Отняла, чтобы вернуть! Вернуть и сына, и почести всенародные, и привольную жизнь. Мягкую постель, сладкий кус… Распрямить согбенные плечи, заставить вновь заблестеть угасший было взор и смягчить в улыбке скорбные уста…
С каждым днем, с каждым часом пути приближалась Москва. Приближалась встреча с сыном… о Господи! Она и сама скоро поверит, что неведомый царь – истинно ее сын!
Миновали Троице-Сергиеву лавру, куда возили когда-то на богомолье молоденькую царицу Марью Нагую.
…А теперь навстречу ей идет целое шествие – монахи во главе с архимандритом…
«Государыня-матушка… – доносится со всех сторон. – Государыня-матушка!»
Переночевали в Троице. Кругом только и говорили, что о чудесном спасении царевича. Марфа слушала это как дивную сказку: Бог навел в тот день слепоту на ее очи, помутил разум, хоронили-то чужого ребенка, как две капли воды похожего на царевича, а царевича спасли, спрятали верные люди…
Так вот, значит, как оно было? Может, и правда – так?
Впереди замаячило село Тайницкое. Теперь до Москвы уже рукой подать. А что это народу столько на дороге? Ишь, как рясно унизаны обочины людьми! Почему все кричат, руками машут? Неужто и здесь встречают инокиню Марфу? А это что за всадники приближаются? Ах, как одеты, каменья-то как жар горят!
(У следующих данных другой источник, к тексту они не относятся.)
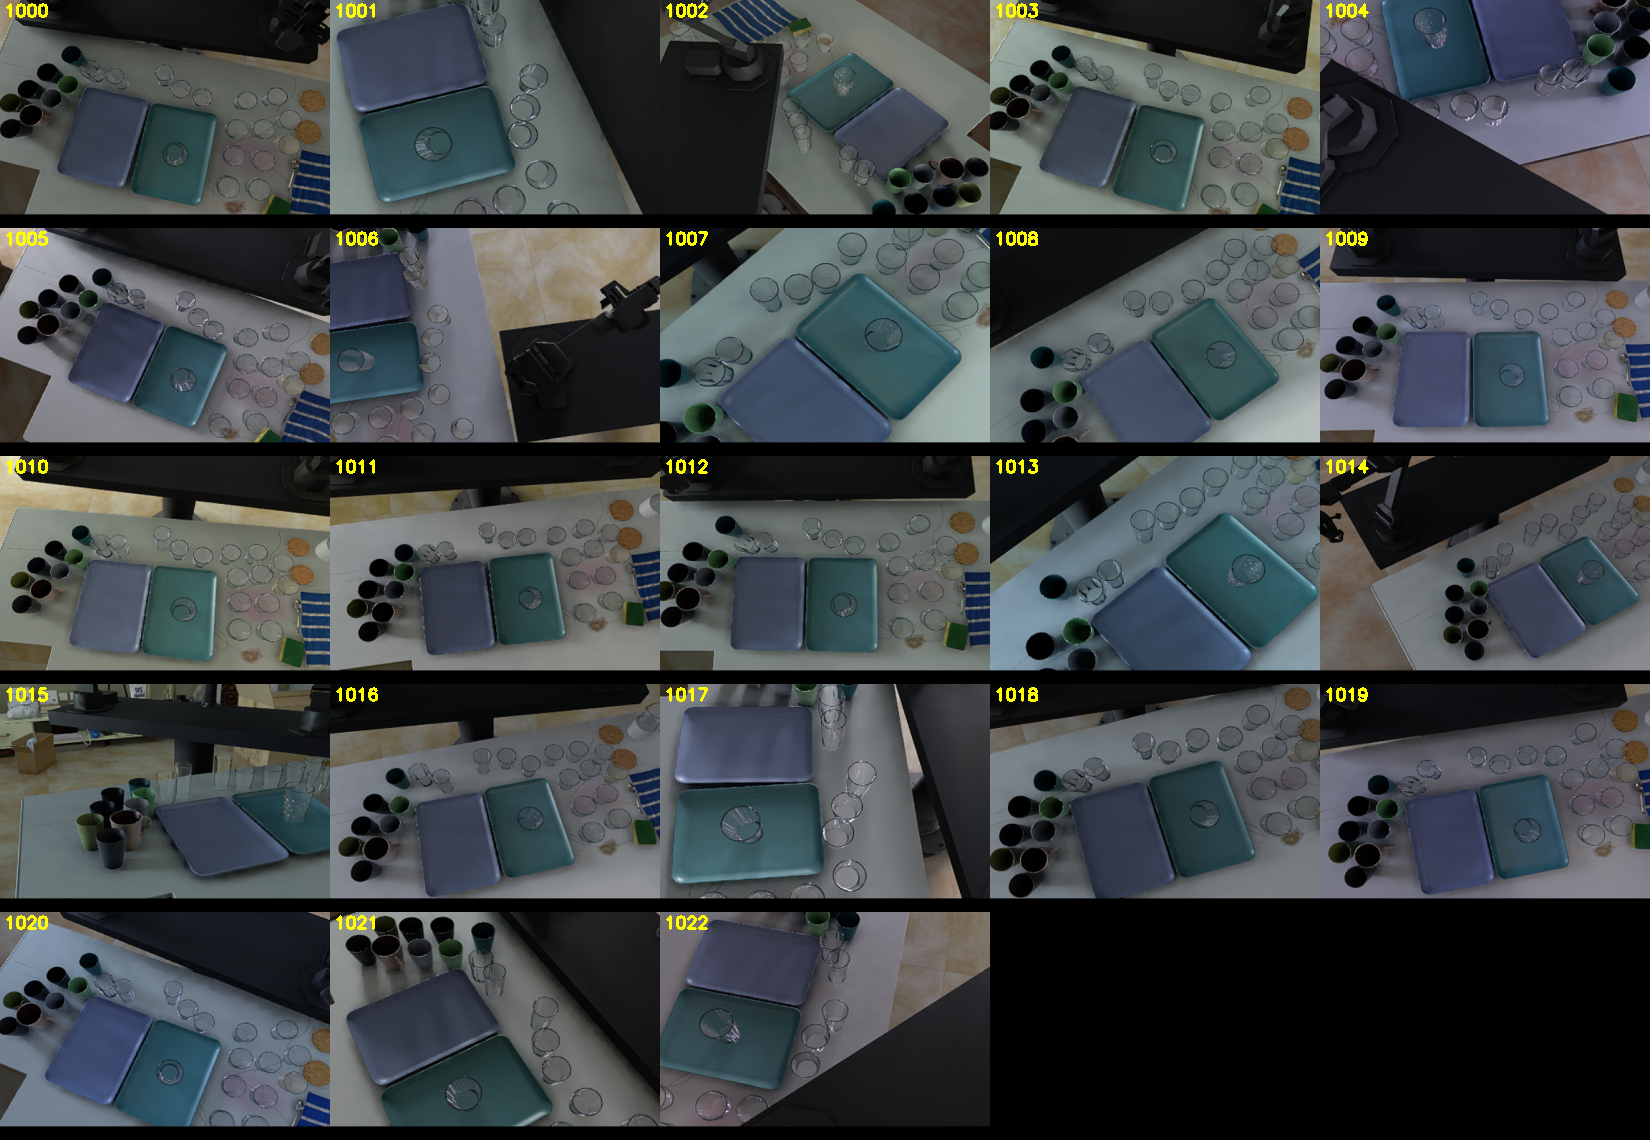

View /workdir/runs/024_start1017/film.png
Никогда не видела инокиня Марфа такого роскошного платья… но царица Марья видела. Так одевались только при царском дворе.
Неужели?..
– Господи, будь что будет, на все твоя святая воля, Господи, наставь, вразуми меня, бедную! В руки твои вверяюсь! – зашептала она исступленно, то забиваясь в угол кареты, то вновь приникая к окну.
– Буди здрав государь-батюшка, многая лета царю Димитрию Ивановичу! – зазвенели голоса.
Марфа задрожала так, что выронила из рук четки.
Он!
Карета остановилась. Князь Скопин-Шуйский распахнул дверцу, выдвинул подножку, склонился в поясном поклоне.
Не выдержав нетерпения, инокиня бросилась вон из кареты – и оказалась в объятиях невысокого юноши, чья одежда была так и залита драгоценными каменьями.
– Матушка! – вскричал он, задыхаясь. – Родненькая моя матушка!
Марфа смотрела на него, но ничего не видела от нахлынувших слез. Вцепилась в его руки, уткнулась в жесткое от множества драгоценностей ожерелье, не чувствуя, как камни царапают лицо. Дала волю слезам, которые копились все эти четырнадцать мучительных лет.
Вдыхала незнакомый запах, казавшийся ей родным…
– Она его признала! Мать признала сына! Он, это истинно он! Будь здрав, Богом хранимый государь! – неслись со всех сторон умильные крики.
Марфа кое-как разлепила склеенные слезами ресницы, разомкнула стиснутые рыданием губы:
– Митенька, ох, душа моя, радость… Ты, это ты, дитя ненаглядное! О Господи!..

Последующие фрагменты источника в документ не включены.